小口現金とは?インプレスト・システムの仕組みと仕訳をわかりやすく解説
※本ページにはプロモーションが含まれます

こんにちは。まねきねこ(@lucky_cat_037)です。
会社では、電車代やコピー用紙代のような少額の支払いが毎日のように発生します。そのたびに経理の担当者がお金を出して記帳していては大変です。そこで多くの会社は、少額の支払い用のお金をあらかじめ担当者に渡しておく仕組みを使っています。この手元に置いておくお金を記録する勘定科目が「小口現金(こぐちげんきん)」です。
ただ、この論点を学ぶと「会計係」「用度係」という当社の担当者が2人登場し、しかもお金を支払ったのに仕訳をしない場面まで出てきます。費用が出ているのに帳簿に載せなくていいの?と不安になりますよね。
しかし、「帳簿をつけるのは誰か」という役割分担から押さえれば、この後お話しする4つの場面(前渡し・支払い・報告・補給)の仕訳は暗記しなくても書けるようになります。この記事では小口現金の意味と仕訳を、簿記3級を勉強している方に向けて丁寧に解説します。
この記事を読むと、以下のことがわかります。
- 小口現金とはどんな勘定か(現金勘定との違い)
- なぜ支払いのときに仕訳をしないのか
- 前渡し・支払い・報告・補給の4つの場面の仕訳(報告と補給が同時のパターンも)
なお、この記事で扱う小口現金は簿記3級の試験範囲です。

コピー用紙を買ったのに仕訳をしないなんてこと、あるの?帳簿に載らないの?

あるんだ!なかったことにするわけじゃなくて、あとでまとめて記帳する仕組みなんだ。今日はそこから一緒に見ていこう!
小口現金とは?日々の少額の支払いのために手元に置く現金
まず、身近な例からイメージをつかんでみましょう。
【イメージ】
家計のやりくりで、日用品の買い物用のお金だけを封筒に分けて入れておく。
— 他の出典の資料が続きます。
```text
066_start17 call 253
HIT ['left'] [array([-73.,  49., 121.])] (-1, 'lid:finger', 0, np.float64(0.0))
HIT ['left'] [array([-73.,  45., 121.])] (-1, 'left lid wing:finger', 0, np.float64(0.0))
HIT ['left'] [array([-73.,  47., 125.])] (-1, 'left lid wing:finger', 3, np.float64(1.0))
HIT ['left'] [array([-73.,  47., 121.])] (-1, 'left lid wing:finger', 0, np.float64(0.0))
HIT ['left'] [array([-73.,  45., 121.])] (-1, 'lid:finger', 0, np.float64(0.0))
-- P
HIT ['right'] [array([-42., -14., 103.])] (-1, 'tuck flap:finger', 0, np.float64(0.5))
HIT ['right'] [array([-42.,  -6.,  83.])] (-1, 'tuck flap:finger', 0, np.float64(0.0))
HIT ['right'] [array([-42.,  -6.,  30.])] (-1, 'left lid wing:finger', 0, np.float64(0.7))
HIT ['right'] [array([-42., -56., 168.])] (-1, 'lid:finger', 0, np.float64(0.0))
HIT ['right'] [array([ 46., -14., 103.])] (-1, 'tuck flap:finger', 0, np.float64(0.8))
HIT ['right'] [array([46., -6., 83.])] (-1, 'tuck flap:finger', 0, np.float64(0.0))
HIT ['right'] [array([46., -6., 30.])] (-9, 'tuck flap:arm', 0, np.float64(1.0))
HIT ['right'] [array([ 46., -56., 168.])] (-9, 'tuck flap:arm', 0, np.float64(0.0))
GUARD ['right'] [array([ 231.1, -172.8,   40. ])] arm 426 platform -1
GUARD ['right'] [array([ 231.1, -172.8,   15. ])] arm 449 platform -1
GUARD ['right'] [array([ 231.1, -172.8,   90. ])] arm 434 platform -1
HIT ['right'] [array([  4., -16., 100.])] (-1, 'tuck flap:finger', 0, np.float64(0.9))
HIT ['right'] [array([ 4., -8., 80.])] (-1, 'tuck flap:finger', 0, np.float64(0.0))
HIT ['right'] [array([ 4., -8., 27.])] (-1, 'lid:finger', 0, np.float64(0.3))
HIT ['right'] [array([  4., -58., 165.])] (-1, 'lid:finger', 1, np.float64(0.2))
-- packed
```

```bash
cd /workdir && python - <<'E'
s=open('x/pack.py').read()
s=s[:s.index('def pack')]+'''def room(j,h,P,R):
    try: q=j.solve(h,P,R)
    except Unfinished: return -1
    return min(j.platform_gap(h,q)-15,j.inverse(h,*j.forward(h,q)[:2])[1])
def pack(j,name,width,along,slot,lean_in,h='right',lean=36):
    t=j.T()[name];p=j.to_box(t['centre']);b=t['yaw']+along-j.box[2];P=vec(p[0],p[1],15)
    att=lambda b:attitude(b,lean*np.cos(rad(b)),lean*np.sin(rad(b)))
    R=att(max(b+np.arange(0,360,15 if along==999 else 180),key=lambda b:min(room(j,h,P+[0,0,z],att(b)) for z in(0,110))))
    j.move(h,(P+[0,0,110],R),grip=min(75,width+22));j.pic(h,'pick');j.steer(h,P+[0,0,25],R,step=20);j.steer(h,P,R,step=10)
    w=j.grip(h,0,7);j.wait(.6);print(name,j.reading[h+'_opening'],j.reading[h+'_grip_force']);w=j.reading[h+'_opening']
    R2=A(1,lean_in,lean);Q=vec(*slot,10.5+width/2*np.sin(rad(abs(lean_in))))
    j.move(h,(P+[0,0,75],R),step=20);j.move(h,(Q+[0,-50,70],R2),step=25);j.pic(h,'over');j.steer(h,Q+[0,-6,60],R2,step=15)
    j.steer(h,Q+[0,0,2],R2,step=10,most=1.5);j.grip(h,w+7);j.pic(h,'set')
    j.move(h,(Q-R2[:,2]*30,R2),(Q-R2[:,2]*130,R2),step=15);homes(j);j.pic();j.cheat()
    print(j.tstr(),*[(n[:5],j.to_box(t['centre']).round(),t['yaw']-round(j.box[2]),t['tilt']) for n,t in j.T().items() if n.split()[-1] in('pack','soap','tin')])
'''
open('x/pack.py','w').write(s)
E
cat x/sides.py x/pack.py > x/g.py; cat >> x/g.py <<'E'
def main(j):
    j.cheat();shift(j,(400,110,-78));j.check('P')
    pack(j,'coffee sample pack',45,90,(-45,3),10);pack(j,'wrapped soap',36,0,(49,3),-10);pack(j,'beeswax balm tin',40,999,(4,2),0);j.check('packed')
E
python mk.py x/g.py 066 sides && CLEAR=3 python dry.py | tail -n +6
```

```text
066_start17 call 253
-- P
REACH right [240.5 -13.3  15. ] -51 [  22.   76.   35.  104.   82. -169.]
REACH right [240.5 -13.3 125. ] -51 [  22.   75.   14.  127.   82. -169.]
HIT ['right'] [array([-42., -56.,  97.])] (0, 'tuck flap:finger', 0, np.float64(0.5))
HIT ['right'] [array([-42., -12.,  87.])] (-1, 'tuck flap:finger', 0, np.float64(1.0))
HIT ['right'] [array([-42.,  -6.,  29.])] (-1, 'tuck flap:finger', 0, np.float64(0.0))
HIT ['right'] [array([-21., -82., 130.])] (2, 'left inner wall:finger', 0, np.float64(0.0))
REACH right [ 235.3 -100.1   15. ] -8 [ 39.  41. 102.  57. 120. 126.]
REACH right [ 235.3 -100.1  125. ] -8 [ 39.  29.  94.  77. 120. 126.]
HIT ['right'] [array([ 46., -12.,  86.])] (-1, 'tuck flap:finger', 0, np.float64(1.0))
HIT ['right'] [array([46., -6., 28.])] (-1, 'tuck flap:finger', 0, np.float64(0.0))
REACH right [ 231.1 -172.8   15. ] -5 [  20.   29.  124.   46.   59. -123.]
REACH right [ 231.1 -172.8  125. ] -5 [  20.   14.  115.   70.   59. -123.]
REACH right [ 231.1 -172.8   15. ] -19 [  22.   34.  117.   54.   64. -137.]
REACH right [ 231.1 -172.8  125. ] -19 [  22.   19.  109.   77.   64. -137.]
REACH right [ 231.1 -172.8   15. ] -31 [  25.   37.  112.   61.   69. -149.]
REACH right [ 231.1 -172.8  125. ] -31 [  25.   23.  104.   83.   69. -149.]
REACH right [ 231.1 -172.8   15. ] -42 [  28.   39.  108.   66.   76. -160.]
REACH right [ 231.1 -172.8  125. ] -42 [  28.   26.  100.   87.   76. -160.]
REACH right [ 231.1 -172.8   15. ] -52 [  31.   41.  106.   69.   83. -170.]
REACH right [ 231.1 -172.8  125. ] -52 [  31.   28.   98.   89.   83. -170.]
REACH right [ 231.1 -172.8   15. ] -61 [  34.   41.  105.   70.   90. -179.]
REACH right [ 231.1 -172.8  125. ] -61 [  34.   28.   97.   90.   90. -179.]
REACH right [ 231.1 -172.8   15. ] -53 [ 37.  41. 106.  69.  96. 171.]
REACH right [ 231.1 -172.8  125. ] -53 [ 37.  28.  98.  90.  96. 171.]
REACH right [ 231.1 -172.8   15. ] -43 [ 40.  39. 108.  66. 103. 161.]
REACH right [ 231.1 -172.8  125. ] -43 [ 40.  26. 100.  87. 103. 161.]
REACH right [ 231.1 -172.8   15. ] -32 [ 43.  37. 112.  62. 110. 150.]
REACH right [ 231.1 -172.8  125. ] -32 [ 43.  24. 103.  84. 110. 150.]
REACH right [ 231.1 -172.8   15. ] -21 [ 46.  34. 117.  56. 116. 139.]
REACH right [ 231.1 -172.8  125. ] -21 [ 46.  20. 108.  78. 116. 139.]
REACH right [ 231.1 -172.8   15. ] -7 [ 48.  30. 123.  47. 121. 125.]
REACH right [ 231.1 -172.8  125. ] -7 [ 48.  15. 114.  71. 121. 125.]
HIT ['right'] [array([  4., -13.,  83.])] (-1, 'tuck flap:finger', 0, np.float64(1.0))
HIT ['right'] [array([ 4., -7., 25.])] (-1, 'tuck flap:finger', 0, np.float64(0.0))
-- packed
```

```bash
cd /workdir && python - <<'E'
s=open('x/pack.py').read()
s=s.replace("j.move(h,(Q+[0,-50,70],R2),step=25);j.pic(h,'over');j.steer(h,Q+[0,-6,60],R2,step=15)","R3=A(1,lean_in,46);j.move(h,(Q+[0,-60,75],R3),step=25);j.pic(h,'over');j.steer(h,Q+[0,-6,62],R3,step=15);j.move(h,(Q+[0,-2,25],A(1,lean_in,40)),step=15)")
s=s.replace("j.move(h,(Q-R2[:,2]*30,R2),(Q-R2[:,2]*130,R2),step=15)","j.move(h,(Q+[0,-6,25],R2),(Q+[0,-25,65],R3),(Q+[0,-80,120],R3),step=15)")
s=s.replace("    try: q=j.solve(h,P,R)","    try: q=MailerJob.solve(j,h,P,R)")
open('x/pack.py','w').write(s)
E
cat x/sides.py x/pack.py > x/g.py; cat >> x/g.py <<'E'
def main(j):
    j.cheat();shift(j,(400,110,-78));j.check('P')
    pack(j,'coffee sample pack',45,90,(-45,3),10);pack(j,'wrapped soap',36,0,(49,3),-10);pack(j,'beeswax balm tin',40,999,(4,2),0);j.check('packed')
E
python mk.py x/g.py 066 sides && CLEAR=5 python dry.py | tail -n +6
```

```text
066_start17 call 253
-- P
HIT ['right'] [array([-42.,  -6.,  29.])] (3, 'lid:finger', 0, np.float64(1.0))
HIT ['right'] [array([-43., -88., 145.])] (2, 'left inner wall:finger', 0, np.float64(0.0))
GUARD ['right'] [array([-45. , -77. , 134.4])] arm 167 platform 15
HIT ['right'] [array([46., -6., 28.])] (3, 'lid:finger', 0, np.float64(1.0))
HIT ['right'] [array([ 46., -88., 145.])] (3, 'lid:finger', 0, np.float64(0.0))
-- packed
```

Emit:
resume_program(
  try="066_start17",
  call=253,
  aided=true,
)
大きなお金は銀行口座に置いたまま、日々の細かい支払いは封筒のお金から済ませる。
会社でも同じ工夫をします。会社の大きなお金(普通預金や当座預金など)は経理の担当者が管理したままにしておいて、日々の少額の支払いのために、担当者へ前もって渡しておく現金を小口現金といいます。小口現金は、現金や預金と同じく資産の勘定科目です。
ここで、この記事に登場する言葉を整理しておきます。
- 小口現金(こぐちげんきん)
- 日々の少額の支払い用として、担当者に前もって渡しておく現金(資産)
- 会計係(かいけいがかり)
- 会社のお金と帳簿(仕訳帳・総勘定元帳)を管理する担当者。仕訳をするのはこの人
- 用度係(ようどがかり)
- 小口現金を預かり、日々の少額の支払いを行う担当者。小口係とも呼ばれます
この2人の役割分担とお金の流れを、1枚の図にしてみましょう。

図のように、会計係が用度係へ20,000円を前渡しし(①)、用度係が日々の少額の支払いを行い(②)、あとから内容をまとめて報告し(③)、使った分の補給を受ける(④)、という流れです。ここで注目してほしいのは、②の支払いの時点では仕訳をしないという点です。なぜでしょうか。次で理由を見ていきましょう。
なぜ支払いのときに仕訳をしないのか

消耗品を買った時点で費用が出てるのに、仕訳しなくていいの?

取引をなかったことにするわけじゃないんだ。少額の支払いは、決まったタイミングでまとめて記帳する約束にしているんだよ!
もちろん、支払いをした時点で、費用という取引そのものは発生しています。なかったことにするわけではありません。ただ、帳簿(仕訳帳・総勘定元帳)をつけるのは会計係の仕事です。電車代や文房具代のような細かい支払いを、そのたびに会計係へ伝えて記帳してもらうのは、用度係にとっても会計係にとっても大変ですよね。
そこで用度係は、支払いのつど、日付・内容・金額を小口現金出納帳(こぐちげんきんすいとうちょう)という補助簿(メモのような帳面)に記録しておきます。そして、週末や月末などの決まったタイミングでまとめて会計係へ報告し、会計係が報告を受けてまとめて仕訳をします。もちろん、決算には間に合うように必ず報告して、帳簿に反映させます。
取引はなかったことにしない(費用は発生している)
ただ、少額の支払いを毎回記帳するのは大変
→ 用度係が出納帳やメモに記録しておき、決まったタイミングの「報告のとき」にまとめて仕訳をする(決算までには必ず反映)
つまり「支払いのときは仕訳なし」は、取引を省略しているのではなく、記帳するタイミングを報告のときにまとめているだけなんです。役割分担から考えると自然な流れですね。
定額資金前渡制度(インプレスト・システム)の仕組み
小口現金の運用には、代表的な方式があります。一定額を前渡しして、使った分だけを補給し、手元をいつも定額に戻す方式で、定額資金前渡制度(ていがくしきんまえわたしせいど)またはインプレスト・システムと呼ばれます。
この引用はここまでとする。